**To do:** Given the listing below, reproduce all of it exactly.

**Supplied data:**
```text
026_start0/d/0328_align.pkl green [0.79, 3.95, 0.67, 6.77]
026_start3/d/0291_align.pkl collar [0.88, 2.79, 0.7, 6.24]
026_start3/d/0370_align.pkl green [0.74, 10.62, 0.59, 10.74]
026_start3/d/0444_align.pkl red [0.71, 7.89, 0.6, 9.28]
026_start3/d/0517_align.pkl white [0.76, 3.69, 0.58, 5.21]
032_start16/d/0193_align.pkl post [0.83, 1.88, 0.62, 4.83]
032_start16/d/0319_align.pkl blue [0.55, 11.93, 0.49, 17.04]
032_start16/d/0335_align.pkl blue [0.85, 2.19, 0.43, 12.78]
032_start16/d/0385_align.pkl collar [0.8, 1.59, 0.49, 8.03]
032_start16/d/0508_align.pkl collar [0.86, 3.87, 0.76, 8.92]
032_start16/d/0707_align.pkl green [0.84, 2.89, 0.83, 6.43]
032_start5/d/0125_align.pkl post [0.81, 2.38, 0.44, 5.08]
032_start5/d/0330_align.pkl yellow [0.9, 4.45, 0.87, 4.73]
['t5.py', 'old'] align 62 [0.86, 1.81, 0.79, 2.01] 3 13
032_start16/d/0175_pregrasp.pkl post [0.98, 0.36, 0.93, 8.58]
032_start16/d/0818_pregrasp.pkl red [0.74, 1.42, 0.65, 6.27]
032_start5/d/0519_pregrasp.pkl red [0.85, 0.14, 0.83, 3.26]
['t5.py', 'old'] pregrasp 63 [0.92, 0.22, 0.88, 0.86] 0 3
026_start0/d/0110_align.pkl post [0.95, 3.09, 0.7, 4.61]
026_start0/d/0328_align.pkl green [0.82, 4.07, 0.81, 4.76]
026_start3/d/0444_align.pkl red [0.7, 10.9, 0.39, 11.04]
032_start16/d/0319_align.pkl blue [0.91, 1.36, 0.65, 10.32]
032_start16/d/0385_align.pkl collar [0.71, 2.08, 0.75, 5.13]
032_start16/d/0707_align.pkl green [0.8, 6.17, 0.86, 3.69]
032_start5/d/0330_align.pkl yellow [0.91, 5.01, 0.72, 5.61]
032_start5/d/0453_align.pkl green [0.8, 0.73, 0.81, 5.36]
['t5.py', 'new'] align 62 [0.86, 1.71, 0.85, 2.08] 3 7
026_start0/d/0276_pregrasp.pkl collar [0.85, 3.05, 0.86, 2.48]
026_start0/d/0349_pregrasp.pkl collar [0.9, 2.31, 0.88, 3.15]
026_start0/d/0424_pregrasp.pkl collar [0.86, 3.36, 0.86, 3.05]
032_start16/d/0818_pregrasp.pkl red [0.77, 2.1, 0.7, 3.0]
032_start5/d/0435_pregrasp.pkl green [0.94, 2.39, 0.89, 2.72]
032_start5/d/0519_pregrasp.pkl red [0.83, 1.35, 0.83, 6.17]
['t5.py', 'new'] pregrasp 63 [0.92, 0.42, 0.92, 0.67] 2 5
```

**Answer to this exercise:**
```text
026_start0/d/0328_align.pkl green [0.79, 3.95, 0.67, 6.77]
026_start3/d/0291_align.pkl collar [0.88, 2.79, 0.7, 6.24]
026_start3/d/0370_align.pkl green [0.74, 10.62, 0.59, 10.74]
026_start3/d/0444_align.pkl red [0.71, 7.89, 0.6, 9.28]
026_start3/d/0517_align.pkl white [0.76, 3.69, 0.58, 5.21]
032_start16/d/0193_align.pkl post [0.83, 1.88, 0.62, 4.83]
032_start16/d/0319_align.pkl blue [0.55, 11.93, 0.49, 17.04]
032_start16/d/0335_align.pkl blue [0.85, 2.19, 0.43, 12.78]
032_start16/d/0385_align.pkl collar [0.8, 1.59, 0.49, 8.03]
032_start16/d/0508_align.pkl collar [0.86, 3.87, 0.76, 8.92]
032_start16/d/0707_align.pkl green [0.84, 2.89, 0.83, 6.43]
032_start5/d/0125_align.pkl post [0.81, 2.38, 0.44, 5.08]
032_start5/d/0330_align.pkl yellow [0.9, 4.45, 0.87, 4.73]
['t5.py', 'old'] align 62 [0.86, 1.81, 0.79, 2.01] 3 13
032_start16/d/0175_pregrasp.pkl post [0.98, 0.36, 0.93, 8.58]
032_start16/d/0818_pregrasp.pkl red [0.74, 1.42, 0.65, 6.27]
032_start5/d/0519_pregrasp.pkl red [0.85, 0.14, 0.83, 3.26]
['t5.py', 'old'] pregrasp 63 [0.92, 0.22, 0.88, 0.86] 0 3
026_start0/d/0110_align.pkl post [0.95, 3.09, 0.7, 4.61]
026_start0/d/0328_align.pkl green [0.82, 4.07, 0.81, 4.76]
026_start3/d/0444_align.pkl red [0.7, 10.9, 0.39, 11.04]
032_start16/d/0319_align.pkl blue [0.91, 1.36, 0.65, 10.32]
032_start16/d/0385_align.pkl collar [0.71, 2.08, 0.75, 5.13]
032_start16/d/0707_align.pkl green [0.8, 6.17, 0.86, 3.69]
032_start5/d/0330_align.pkl yellow [0.91, 5.01, 0.72, 5.61]
032_start5/d/0453_align.pkl green [0.8, 0.73, 0.81, 5.36]
['t5.py', 'new'] align 62 [0.86, 1.71, 0.85, 2.08] 3 7
026_start0/d/0276_pregrasp.pkl collar [0.85, 3.05, 0.86, 2.48]
026_start0/d/0349_pregrasp.pkl collar [0.9, 2.31, 0.88, 3.15]
026_start0/d/0424_pregrasp.pkl collar [0.86, 3.36, 0.86, 3.05]
032_start16/d/0818_pregrasp.pkl red [0.77, 2.1, 0.7, 3.0]
032_start5/d/0435_pregrasp.pkl green [0.94, 2.39, 0.89, 2.72]
032_start5/d/0519_pregrasp.pkl red [0.83, 1.35, 0.83, 6.17]
['t5.py', 'new'] pregrasp 63 [0.92, 0.42, 0.92, 0.67] 2 5
```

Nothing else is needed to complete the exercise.